Sunday, March 21, 2010

Parry Aftab to appear on American Morning CNN 6:30am March 22nd on sexting and sexual exploitation laws

I have worked in this area for years and years, ever since 1995. The first sexting case I was aware of occurred in 1998, before cell phones could take or transmit images. We called it "sexing" in the days before cell phones and the term coined to combine sex and texting. A young teen in NY took a sexual video of herself and gave it to a boy she liked. He shared it with the world.

Now, as MTV and Associated Press polls show that 2/3's of sexting is coerced, and those involved in sexting are 4 times more likely to contemplate suicide, we have to make this a priority.

But how do we advised policymakers? Do we ask them to decriminalize all creation, sharing or possession of images that legally constitute child pornography? If not, what do we want them to do?

Sexting that occurs consensually between teens who are involved can be treated like consensual teen sex with another teen, by amending the child pornography laws to match the statutory rape exemptions for consensual teen to teen sex. But what about those who maliciously spread the images to others, either to get revenge for the teen in the image breaking up with them, or because they want to ruin the reputation of the teen in the image.

In Canada they give limited immunity for the teens involved in the taking and initial sharing of the image, those making up the intimate relationship. Once it moves beyond them, it becomes criminal.

But not all sexting is consensual. A ten year old I know was extorted into taking a sexual image for a few thirteen year olds, threatened with sexual assault if she didn't comply.
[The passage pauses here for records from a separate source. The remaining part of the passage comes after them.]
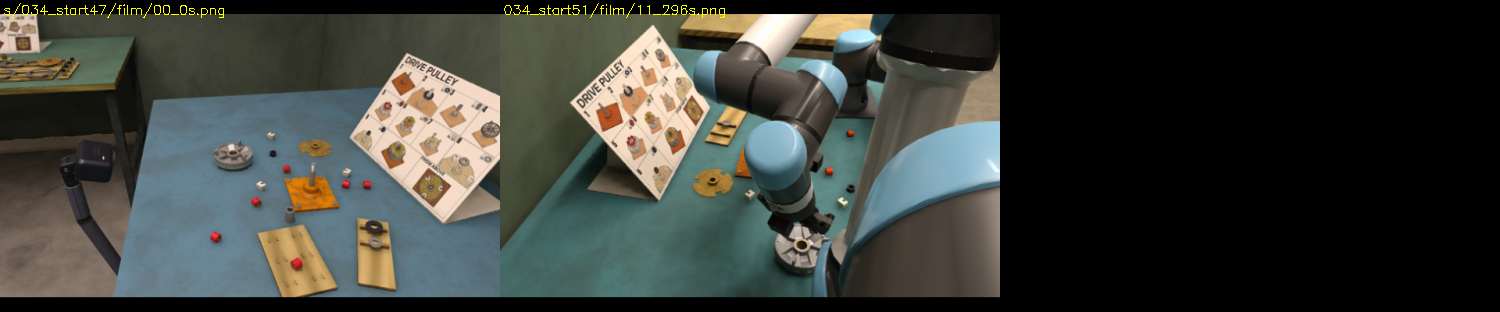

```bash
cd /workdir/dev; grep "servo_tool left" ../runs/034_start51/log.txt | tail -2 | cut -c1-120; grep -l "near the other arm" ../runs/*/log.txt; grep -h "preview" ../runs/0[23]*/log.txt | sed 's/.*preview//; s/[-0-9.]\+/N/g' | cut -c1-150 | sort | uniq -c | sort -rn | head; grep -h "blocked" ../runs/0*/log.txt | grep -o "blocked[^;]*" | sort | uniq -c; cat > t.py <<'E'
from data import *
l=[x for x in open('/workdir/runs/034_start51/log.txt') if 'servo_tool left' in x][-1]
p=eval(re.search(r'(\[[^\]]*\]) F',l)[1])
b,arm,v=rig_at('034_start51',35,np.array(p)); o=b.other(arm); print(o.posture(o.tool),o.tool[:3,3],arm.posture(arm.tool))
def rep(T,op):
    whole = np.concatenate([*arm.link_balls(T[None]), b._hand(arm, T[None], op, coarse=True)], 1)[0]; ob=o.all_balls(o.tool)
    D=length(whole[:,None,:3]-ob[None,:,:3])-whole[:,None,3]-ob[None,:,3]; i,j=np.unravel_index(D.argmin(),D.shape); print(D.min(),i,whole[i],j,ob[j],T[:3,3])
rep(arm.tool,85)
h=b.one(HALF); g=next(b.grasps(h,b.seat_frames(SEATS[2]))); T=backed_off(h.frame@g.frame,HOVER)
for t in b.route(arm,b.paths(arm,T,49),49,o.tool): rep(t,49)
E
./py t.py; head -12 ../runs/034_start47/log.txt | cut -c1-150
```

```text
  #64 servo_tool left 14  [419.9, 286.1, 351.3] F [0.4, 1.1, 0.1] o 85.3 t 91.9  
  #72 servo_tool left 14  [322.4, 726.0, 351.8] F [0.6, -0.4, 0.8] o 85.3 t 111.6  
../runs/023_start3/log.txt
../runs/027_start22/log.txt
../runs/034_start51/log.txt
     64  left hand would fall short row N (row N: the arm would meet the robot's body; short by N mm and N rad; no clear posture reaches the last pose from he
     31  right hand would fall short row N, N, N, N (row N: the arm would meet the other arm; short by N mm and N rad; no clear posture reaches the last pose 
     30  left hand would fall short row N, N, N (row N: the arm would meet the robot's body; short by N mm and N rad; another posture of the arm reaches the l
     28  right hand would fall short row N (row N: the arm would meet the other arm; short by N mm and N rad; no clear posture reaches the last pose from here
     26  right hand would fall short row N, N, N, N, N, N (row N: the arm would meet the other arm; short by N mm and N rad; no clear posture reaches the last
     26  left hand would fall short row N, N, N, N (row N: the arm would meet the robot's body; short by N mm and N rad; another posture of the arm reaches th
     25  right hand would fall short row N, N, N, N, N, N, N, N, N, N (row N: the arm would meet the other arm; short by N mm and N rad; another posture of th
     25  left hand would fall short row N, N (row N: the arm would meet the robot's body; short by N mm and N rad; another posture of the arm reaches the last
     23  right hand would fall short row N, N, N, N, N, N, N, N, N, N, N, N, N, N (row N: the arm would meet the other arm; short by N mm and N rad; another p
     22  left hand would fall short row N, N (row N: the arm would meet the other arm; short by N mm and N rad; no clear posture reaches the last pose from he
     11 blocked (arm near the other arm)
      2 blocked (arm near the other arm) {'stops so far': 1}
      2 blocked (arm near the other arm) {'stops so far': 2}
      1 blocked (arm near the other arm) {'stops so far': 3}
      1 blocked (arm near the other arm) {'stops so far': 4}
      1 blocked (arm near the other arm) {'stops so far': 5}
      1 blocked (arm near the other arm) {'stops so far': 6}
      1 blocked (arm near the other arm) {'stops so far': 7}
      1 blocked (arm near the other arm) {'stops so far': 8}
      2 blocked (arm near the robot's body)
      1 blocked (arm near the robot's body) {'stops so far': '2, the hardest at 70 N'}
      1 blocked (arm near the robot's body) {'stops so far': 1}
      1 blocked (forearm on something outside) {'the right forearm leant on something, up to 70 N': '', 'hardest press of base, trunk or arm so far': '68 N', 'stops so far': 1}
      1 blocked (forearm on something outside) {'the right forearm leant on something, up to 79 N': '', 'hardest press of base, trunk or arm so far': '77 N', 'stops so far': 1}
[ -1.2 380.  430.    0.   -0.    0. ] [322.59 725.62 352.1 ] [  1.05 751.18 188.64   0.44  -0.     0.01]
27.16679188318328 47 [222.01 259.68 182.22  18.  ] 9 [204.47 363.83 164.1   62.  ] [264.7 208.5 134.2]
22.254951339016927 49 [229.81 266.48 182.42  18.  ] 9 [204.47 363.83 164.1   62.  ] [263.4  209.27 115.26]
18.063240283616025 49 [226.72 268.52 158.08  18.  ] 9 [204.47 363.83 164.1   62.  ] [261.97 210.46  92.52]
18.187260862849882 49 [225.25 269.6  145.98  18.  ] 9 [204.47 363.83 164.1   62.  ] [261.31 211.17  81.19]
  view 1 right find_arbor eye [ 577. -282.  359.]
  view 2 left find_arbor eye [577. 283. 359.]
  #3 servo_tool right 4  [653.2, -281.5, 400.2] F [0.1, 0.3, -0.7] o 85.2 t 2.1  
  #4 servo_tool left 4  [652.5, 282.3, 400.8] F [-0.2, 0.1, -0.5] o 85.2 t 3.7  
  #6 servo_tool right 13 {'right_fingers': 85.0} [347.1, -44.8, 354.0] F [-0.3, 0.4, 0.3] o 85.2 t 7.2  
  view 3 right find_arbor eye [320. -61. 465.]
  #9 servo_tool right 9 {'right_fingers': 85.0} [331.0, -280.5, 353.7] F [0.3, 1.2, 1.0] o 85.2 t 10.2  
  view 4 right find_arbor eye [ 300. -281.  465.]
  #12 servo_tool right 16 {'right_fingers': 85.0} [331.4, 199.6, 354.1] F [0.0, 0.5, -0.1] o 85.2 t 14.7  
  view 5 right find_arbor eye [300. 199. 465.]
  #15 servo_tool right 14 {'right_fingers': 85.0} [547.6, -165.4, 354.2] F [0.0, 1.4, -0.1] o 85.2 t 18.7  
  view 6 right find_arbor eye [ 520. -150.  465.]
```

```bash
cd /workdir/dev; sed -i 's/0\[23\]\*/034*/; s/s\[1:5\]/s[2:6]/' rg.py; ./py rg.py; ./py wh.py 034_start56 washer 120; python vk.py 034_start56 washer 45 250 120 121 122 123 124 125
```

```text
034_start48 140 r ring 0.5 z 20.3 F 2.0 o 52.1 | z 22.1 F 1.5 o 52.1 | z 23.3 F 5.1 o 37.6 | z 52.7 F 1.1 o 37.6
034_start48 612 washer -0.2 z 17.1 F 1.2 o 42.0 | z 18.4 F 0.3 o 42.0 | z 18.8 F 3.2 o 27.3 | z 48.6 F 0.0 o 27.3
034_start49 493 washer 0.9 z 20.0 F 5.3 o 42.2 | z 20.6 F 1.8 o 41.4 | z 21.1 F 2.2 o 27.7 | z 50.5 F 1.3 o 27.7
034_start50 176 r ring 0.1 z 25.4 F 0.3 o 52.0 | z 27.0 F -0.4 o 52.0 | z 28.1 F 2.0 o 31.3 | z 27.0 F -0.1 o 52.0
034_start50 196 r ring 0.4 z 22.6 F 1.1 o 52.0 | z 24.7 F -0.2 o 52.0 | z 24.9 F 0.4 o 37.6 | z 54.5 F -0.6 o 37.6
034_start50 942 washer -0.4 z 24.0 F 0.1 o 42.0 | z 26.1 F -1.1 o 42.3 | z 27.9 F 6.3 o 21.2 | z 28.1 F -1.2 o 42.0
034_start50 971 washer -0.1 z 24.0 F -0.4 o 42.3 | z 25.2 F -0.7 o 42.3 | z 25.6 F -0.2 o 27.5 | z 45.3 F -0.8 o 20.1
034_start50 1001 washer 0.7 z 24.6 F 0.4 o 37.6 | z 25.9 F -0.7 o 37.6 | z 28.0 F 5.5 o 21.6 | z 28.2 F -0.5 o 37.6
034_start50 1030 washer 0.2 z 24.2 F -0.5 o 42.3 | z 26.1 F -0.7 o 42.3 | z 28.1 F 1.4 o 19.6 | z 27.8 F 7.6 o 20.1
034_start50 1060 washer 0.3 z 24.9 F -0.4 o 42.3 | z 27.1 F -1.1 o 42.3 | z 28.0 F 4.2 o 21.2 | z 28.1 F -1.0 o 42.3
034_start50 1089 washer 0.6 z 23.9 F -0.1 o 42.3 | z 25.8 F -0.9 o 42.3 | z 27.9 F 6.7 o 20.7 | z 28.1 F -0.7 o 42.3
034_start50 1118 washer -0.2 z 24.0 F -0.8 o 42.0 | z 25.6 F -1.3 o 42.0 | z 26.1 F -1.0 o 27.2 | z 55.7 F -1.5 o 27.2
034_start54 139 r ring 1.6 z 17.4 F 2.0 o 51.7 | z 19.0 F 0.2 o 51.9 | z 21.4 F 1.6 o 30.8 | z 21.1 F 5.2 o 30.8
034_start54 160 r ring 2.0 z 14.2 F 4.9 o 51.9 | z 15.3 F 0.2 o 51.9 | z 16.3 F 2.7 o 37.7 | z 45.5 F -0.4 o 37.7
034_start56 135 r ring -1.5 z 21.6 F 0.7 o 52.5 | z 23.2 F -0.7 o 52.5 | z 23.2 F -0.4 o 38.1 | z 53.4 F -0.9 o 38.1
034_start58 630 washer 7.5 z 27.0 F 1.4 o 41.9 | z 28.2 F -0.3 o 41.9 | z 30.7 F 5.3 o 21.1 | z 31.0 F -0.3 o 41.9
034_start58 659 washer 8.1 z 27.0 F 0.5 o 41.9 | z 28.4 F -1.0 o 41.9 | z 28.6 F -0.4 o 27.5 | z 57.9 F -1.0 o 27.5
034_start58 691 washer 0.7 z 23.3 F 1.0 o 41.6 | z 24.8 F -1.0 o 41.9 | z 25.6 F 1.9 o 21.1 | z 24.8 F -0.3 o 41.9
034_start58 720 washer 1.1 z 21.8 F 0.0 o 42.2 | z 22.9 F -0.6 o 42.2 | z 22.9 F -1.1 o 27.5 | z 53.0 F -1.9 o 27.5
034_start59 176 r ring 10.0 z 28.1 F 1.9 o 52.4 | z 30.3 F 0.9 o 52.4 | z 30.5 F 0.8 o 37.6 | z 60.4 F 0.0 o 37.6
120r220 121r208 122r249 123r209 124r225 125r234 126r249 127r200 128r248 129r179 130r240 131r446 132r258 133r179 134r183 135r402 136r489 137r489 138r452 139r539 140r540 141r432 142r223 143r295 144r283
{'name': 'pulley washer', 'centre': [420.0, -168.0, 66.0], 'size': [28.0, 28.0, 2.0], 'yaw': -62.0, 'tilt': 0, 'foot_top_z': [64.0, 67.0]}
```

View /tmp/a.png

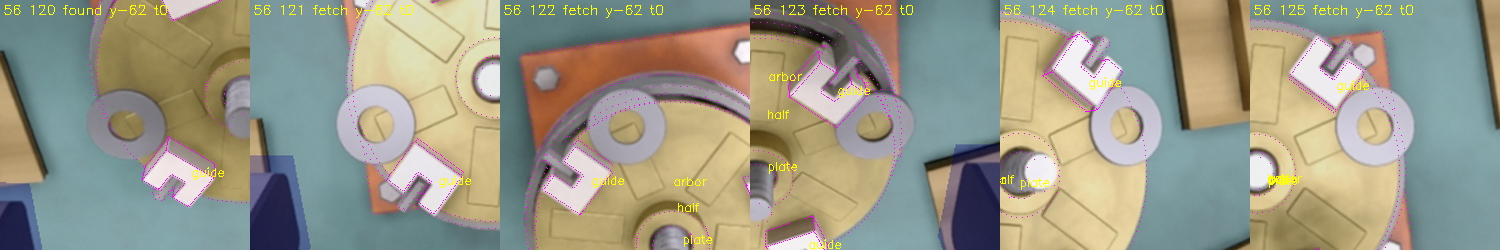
That's not sexting. That is aggravated sexual assault.

Lawyers do this all the time, so do policymakers. We look at a problem and craft a solution when laws are needed. We can set parameters and help prosecutors understand when community service is best, or counsling is needed, or the teen being charged needs to be treated as a criminal.

Some people think that we shouldn't be ciminalizing "dumb" behavior by teens. But we do all the time. If the drink and drive, it's "dumb" and criminal. If they steal, use a weapon, sell drugs, etc. it's a crime.

What we need to do is remind them of this. Education, awareness, peer-advisors, getting the cell phone companies involved, the digital video and still camera companies involved and the online providers involved...they are all crucial. We need to train prosecutors, judges, law enforcement, etc.

We need to support programs such as MTV's campaign. We need to join forces. WiredSafety, the charity I run, has created a coalition called the Stop Cyberbullying Coalition. It handles all aspects of cyberbullying, including sextbullying (when teens spread the images to hurt someone). Our KID team, "kids in danger" team will continue its 15 year quest to stop sexual exploitation of minors.

It isn't justice when one case results in a teen going to jail or having to register as a sex offender for 40+ years, while the same set of facts results in a slap pon the wrist somewhere else. So, we need ot chage the laws. But "decriminalizing" sexting as a blanket policy without looking at the circumstances, whether the actions were predatory, malicious or purely consensual isn't the way. Careful, thoughtful, smart people need to joint forces to find the right way. No kneejerk reactions. But creating exemptions to the law that allow for community service, mandated counseling or no charges under the right circumstances, while giving law enforcement the tools to stop predatory, threatening and true sexual exploitation is.

My 5 sexting tips for teens:

1. If you receive a sexual image of a minor, even if you know them, delete it.
2. Don't take an image you don't want your parents, the police, your principal or a predator to see.
3. What you post online stays online together.
4. If you think what you store on your cell phone is private and no one can access it - think again. How carefully do you guiard it? Do others ever use it? Are you sure your kid brother or your parents aren't "checking things out"?
5. If you love him, bake him cookies, don't send him a sext. And if you love her, don't ask for one.